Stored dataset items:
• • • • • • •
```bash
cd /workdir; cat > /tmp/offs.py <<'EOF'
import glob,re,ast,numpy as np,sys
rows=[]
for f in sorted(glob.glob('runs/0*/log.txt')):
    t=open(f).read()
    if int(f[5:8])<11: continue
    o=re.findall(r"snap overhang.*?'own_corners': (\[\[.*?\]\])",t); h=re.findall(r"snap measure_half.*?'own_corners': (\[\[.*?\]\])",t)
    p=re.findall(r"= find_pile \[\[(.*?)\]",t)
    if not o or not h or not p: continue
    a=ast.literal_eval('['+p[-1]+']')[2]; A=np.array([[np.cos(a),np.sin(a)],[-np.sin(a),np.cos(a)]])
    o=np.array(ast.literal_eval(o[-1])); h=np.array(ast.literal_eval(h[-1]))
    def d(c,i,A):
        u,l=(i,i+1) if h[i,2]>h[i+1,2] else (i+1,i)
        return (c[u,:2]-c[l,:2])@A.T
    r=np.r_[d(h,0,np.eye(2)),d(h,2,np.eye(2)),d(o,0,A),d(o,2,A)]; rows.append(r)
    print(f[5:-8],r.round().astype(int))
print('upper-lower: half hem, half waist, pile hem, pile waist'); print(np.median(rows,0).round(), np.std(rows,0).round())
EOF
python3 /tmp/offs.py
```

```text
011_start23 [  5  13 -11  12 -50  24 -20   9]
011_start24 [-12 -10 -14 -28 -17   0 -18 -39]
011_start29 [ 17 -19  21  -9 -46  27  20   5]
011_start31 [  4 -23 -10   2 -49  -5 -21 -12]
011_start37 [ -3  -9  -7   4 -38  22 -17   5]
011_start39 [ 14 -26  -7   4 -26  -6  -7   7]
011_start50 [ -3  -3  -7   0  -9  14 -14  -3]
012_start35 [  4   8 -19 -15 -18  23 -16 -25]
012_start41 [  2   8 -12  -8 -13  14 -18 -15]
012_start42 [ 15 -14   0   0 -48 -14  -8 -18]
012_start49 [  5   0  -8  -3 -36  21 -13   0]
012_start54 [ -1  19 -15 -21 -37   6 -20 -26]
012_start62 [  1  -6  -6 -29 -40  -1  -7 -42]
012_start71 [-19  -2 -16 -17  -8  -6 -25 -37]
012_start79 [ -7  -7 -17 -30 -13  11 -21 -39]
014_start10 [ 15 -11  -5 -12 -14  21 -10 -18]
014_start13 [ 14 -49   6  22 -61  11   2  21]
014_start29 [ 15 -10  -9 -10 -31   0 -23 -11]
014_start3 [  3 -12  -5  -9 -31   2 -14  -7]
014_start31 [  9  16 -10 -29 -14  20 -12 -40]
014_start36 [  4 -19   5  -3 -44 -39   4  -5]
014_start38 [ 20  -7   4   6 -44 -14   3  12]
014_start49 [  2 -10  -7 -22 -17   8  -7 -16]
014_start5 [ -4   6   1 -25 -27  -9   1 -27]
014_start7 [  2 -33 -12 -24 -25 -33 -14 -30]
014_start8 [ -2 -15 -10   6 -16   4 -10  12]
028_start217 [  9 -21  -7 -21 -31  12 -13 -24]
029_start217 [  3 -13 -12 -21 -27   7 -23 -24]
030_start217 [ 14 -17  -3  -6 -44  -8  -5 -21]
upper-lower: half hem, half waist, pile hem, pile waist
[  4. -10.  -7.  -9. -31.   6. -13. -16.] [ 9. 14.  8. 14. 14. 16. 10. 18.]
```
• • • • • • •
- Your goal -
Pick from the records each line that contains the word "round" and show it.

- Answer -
    print(f[5:-8],r.round().astype(int))
print('upper-lower: half hem, half waist, pile hem, pile waist'); print(np.median(rows,0).round(), np.std(rows,0).round())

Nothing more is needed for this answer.